Non sono d’accordo: non penso sia stato giusto sospendere tutti i campionati per la morte in campo di un giocatore, tragica, ma naturale; non penso sia stata la risposta giusta a quanto avvenuto, né il modo giusto di mostrare rispetto e condividere il dolore. E io non sono d’accordo, nonostante il conformismo omologato di tutti gli apprezzamenti pubblici e mediatici per la decisione della Federazione, suggeriti i primi dalla facile demagogia del consenso funereo e dettata la seconda dal timore delle critiche che un atteggiamento diverso avrebbe comportato.

Intendiamoci e non giochiamo su facili equivoci: il decesso improvviso di un giovane di 25 anni è una tragedia umana; e lo sarebbe parimenti stata se fosse avvenuto su un banco d’Università o a un tavolo di lavoro o durante una gita con gli amici o al tavolino di un bar; ed è una tragedia che colpisce di più perché avviene sotto gli occhi delle telecamere –a proposito di ipocrisia, vogliamo parlare delle immagini di Morosini che s’accascia in campo riproposte all’infinito e ‘moviolizzate’ sugli schermi televisivi?-.

Ma è una morte accidentale, come ne sono sempre avvenute e, purtroppo, sempre avverranno, anche se gli esami medici saranno sempre più accurati; anche se la prevenzione in campo sarà migliorata; anche se l’arrivo dei soccorsi sarà più tempestivo. E’ una tragedia umana, non una tragedia da attribuire al ‘sistema’: non è la morte di un agente, o di un tifoso, vittima di scontri tra opposte fazioni prima, durante o dopo un match; non è la morte di un giocatore vittima di un’aggressione in campo (o fuori dal campo)… Il ‘sistema’ ha tante enormi responsabilità, ma non Morosini, come non Curi molti anni or sono e i tanti purtroppo venuti dopo di lui, in Italia e ovunque: e chi dice ‘mai più’ nega la friabilità della vita.

Giusto, giustissimo, sospendere il match in corso. Ma bloccare tutte le attività, senza che questo abbia alcun rilievo preventivo rispetto a ulteriori incidenti analoghi, non mi pare giusto: mi pare, piuttosto, un lavarsi la coscienza dall’accusa, forse emotiva e infondata, e magari pure dal dubbio di non avere fatto abbastanza per impedire la tragedia. Se muore d’infarto – non un incidente sul lavoro, un infarto – un impiegato alla scrivania in ufficio –e succede-, se muore un operaio al tornio in fabbrica –e succede-, se muore un giornalista al computer –e succede-, nessuno si aspetta che tutte le attività del loro settore si fermino.

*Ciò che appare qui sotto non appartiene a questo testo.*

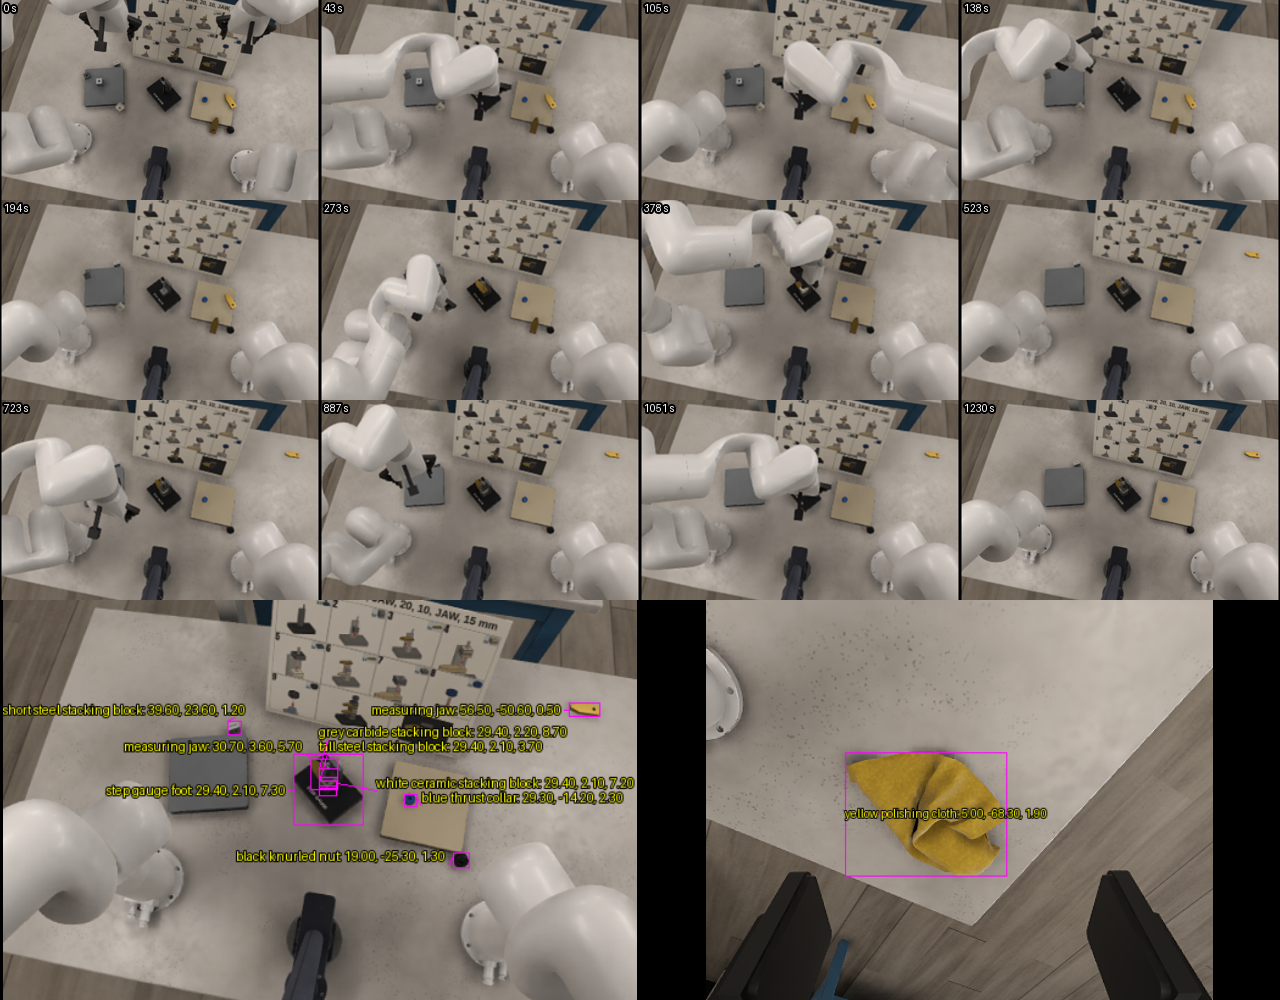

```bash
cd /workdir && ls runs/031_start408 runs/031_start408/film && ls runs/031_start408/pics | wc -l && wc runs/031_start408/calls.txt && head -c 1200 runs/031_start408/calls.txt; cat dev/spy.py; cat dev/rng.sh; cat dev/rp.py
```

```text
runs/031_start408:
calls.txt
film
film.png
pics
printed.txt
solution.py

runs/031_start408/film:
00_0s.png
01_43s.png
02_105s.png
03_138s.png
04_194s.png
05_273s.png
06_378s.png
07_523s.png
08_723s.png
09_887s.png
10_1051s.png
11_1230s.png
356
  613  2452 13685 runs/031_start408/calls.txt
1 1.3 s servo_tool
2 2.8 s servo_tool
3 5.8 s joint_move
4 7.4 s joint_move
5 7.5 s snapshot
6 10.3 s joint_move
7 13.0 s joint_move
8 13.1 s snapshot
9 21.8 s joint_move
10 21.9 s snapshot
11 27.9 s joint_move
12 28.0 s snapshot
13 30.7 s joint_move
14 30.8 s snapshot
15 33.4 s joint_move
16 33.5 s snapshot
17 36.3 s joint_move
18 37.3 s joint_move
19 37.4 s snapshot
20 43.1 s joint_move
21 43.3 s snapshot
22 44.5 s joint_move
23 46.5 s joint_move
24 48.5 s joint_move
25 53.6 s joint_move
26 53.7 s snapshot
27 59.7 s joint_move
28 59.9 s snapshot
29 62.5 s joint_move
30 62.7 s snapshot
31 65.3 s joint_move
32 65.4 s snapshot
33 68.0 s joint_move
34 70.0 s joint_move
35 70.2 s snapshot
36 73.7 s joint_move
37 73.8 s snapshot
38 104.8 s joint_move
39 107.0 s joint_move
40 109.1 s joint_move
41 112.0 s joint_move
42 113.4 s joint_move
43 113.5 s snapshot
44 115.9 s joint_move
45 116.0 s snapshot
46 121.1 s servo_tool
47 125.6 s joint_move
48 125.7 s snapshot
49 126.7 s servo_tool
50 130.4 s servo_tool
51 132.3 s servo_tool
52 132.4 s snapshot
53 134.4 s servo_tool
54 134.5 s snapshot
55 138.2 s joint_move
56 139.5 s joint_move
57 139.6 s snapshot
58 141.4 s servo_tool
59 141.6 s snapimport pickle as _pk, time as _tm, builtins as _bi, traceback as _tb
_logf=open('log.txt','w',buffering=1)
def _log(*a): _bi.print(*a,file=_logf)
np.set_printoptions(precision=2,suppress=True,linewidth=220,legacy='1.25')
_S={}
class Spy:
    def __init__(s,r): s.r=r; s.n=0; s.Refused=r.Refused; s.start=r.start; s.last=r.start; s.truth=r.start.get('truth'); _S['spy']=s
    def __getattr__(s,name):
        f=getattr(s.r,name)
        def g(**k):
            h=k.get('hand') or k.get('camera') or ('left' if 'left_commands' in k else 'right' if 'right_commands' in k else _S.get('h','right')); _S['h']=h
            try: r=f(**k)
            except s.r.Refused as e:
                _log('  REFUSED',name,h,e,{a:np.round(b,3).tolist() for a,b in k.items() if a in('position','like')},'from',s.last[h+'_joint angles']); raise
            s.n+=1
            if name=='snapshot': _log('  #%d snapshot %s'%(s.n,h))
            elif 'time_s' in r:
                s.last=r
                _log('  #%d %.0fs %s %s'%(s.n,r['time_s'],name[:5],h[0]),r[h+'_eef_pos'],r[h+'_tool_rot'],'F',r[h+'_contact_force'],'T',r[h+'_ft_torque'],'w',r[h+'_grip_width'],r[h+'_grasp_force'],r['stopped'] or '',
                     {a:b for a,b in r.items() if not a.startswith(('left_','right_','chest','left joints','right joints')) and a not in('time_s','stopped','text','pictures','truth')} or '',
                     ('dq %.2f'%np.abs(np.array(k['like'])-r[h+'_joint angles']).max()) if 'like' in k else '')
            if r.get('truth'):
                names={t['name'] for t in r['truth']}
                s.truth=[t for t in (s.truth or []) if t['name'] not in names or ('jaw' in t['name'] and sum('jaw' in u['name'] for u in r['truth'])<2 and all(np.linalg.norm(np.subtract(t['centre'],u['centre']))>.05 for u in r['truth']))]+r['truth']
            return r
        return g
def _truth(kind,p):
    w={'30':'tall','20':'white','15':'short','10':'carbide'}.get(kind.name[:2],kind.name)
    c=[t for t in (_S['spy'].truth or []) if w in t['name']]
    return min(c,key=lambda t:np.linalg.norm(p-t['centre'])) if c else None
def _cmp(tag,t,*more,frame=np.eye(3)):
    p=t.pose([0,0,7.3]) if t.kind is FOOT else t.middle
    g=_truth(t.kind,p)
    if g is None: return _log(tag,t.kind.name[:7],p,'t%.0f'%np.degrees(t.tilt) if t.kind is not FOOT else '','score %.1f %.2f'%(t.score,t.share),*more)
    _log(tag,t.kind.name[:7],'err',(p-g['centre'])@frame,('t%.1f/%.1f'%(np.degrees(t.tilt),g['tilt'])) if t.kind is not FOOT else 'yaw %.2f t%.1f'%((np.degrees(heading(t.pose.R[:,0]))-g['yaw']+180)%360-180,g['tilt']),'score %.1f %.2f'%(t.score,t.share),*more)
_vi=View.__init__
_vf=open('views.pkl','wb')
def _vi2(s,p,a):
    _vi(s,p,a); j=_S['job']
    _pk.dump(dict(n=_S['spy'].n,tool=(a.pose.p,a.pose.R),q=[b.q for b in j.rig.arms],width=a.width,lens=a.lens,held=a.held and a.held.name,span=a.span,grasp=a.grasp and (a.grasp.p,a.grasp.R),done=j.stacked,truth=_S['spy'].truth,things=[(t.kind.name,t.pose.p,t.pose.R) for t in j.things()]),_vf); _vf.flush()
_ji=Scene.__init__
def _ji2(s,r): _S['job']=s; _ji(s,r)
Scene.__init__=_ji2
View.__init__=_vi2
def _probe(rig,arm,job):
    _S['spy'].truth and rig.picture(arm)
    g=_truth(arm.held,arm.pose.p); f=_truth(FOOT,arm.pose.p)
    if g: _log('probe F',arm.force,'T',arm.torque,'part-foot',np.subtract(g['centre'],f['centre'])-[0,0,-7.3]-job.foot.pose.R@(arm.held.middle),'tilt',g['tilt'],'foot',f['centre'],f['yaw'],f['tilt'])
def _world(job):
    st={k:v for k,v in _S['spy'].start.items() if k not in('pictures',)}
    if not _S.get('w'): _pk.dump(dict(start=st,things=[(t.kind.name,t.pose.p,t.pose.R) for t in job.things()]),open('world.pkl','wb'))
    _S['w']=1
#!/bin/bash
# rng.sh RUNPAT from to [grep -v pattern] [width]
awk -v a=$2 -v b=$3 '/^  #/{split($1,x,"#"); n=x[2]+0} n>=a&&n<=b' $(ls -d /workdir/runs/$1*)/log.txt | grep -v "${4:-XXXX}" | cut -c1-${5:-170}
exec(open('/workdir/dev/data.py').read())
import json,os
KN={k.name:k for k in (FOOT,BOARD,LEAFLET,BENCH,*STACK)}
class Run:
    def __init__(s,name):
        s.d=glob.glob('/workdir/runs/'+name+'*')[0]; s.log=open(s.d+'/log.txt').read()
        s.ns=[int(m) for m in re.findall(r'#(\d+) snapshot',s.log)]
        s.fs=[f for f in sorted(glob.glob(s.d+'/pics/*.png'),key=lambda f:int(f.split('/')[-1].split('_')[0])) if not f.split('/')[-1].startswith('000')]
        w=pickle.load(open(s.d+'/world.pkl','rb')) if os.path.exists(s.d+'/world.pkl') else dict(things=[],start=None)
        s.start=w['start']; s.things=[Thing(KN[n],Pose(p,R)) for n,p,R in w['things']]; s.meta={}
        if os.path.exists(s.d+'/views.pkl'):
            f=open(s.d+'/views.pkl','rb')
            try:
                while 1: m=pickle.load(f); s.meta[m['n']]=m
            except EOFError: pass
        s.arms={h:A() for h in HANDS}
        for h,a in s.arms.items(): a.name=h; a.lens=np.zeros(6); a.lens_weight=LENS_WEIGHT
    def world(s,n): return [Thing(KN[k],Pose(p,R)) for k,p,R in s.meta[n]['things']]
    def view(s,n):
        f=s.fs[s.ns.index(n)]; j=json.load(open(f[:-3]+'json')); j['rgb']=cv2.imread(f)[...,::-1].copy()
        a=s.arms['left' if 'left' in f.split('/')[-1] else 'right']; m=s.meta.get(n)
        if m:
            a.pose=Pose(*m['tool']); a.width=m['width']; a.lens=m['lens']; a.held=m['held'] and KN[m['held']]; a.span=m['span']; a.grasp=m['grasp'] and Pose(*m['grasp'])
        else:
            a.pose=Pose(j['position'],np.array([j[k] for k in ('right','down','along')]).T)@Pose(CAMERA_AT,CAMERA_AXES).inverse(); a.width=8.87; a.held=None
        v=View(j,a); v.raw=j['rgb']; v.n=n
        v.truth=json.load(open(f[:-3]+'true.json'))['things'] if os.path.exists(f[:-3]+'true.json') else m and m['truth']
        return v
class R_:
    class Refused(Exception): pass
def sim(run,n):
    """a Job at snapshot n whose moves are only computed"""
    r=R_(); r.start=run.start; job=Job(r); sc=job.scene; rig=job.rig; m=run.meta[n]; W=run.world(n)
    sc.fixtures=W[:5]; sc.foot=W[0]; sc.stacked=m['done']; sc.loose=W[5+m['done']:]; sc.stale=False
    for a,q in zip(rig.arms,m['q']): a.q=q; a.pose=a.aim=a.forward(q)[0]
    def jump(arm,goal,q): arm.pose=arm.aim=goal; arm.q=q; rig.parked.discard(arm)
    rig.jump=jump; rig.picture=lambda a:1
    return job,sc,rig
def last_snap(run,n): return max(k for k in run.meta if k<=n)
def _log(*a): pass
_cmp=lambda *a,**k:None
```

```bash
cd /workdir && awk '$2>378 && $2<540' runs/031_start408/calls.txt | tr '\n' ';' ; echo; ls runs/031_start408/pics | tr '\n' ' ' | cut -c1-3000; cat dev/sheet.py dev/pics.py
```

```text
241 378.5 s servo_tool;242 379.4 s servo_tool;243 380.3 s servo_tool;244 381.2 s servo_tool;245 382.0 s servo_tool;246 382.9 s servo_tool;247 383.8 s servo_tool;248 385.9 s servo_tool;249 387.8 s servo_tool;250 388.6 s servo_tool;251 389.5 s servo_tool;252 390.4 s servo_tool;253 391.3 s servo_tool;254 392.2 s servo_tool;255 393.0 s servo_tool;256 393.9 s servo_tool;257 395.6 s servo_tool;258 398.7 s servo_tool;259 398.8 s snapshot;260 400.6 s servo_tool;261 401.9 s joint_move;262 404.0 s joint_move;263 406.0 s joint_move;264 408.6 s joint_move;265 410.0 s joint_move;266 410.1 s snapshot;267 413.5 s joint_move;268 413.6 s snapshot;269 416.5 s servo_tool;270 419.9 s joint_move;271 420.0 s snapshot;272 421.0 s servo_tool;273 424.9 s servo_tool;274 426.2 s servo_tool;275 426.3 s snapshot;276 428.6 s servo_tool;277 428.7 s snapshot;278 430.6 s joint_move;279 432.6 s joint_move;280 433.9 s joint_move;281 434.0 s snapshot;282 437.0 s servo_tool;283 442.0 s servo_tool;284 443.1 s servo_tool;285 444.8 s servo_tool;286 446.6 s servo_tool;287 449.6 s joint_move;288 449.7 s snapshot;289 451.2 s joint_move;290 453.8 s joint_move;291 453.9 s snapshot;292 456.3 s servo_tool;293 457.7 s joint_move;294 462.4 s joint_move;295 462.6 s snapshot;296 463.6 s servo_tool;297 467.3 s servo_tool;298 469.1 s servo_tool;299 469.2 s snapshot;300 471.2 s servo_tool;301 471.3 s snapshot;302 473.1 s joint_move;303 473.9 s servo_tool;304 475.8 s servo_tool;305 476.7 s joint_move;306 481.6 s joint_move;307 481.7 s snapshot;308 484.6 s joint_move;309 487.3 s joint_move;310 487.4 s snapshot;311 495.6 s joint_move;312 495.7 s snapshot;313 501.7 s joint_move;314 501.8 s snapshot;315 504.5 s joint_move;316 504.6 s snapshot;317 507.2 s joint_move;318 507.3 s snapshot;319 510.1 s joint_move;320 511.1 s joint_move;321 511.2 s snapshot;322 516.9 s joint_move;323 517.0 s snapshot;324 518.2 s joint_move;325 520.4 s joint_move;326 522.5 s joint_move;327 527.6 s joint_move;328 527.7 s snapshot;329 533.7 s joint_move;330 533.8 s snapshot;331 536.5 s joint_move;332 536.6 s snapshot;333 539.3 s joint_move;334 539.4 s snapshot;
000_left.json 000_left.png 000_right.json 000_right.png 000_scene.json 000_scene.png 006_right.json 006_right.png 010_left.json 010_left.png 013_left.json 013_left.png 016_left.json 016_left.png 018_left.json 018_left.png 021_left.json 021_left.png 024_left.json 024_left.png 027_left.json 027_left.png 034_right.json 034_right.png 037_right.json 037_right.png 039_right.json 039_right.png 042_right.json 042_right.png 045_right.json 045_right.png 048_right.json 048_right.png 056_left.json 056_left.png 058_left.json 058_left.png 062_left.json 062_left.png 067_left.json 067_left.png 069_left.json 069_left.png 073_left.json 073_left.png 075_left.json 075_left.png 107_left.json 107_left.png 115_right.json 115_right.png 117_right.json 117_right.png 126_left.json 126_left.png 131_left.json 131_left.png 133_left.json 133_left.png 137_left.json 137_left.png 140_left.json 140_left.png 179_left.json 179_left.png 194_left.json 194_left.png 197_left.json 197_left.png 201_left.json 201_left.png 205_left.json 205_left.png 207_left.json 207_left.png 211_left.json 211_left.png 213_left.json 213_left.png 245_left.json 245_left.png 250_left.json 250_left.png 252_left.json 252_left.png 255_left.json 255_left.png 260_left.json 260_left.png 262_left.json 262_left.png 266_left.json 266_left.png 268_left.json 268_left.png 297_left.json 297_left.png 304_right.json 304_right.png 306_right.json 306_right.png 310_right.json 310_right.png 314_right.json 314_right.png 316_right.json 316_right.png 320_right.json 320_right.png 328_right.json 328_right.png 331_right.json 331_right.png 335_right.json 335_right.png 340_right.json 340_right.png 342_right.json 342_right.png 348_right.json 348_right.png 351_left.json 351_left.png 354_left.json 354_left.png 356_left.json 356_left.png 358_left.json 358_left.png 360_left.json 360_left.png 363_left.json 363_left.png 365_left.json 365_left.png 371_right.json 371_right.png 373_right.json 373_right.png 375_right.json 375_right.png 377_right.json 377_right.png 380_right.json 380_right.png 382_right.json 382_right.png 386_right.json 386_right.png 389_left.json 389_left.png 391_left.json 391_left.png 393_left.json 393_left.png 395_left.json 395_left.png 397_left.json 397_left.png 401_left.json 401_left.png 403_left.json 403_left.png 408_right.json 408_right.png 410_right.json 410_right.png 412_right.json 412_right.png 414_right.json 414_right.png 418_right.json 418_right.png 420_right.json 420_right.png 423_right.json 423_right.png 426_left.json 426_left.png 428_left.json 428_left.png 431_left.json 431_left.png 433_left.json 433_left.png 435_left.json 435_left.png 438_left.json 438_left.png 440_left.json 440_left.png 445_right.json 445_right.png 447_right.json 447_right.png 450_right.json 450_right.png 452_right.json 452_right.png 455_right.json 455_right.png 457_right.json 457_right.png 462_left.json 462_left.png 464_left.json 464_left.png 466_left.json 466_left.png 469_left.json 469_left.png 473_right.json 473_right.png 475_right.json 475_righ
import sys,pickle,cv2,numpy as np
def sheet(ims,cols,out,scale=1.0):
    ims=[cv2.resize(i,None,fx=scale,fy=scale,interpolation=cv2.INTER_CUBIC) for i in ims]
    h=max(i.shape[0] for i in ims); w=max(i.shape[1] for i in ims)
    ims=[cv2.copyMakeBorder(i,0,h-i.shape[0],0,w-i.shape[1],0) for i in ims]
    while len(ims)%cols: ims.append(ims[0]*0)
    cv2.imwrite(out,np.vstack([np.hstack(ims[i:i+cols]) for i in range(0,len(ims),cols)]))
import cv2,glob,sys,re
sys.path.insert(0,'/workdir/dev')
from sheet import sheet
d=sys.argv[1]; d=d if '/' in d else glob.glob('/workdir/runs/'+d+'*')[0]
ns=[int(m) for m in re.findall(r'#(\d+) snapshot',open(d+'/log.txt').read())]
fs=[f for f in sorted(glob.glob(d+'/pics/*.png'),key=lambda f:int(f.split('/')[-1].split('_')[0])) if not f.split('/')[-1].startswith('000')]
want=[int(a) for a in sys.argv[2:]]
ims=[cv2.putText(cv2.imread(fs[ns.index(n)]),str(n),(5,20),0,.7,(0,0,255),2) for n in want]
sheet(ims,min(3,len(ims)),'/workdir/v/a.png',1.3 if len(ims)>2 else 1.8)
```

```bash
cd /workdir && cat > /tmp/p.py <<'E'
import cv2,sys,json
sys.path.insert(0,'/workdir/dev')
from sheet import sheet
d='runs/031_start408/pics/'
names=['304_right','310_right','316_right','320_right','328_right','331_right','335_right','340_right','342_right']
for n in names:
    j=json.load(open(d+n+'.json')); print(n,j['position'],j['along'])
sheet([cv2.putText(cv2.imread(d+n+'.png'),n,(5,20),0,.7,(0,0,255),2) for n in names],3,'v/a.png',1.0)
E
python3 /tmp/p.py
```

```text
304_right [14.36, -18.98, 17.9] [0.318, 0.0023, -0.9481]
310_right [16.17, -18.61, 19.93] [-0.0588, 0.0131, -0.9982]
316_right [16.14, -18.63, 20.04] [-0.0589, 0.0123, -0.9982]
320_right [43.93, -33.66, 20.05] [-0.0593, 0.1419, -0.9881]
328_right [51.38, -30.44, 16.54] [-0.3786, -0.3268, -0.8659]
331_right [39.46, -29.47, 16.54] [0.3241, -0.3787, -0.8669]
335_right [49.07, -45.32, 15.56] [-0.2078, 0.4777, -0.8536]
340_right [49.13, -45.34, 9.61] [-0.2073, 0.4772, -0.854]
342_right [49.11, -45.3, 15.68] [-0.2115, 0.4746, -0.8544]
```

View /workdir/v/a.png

Una volta si diceva che ‘the show must go on’; oggi, sembra blasfemo dirlo. Io sarò blasfemo, ma lo penso e lo dico: non conoscevo Morosini, anzi –pur essendo tifoso e appassionato di calcio- non avevo alcuna conoscenza del suo percorso sportivo e personale, ma credo che scendere in campo con impegno e con lealtà, dopo avere osservato un minuto di silenzio e portando il lutto al braccio, sarebbe stata da parte del ‘sistema’ risposta migliore di una domenica di stadi vuoti e di dolore ufficiale.  Se Morosini era atleta corretto e onesto, come non dubito che fosse, una partita venduta in meno sarebbe stata, da parte di tutti i suoi colleghi, risposta mille volte più adeguata di cento partite non giocate.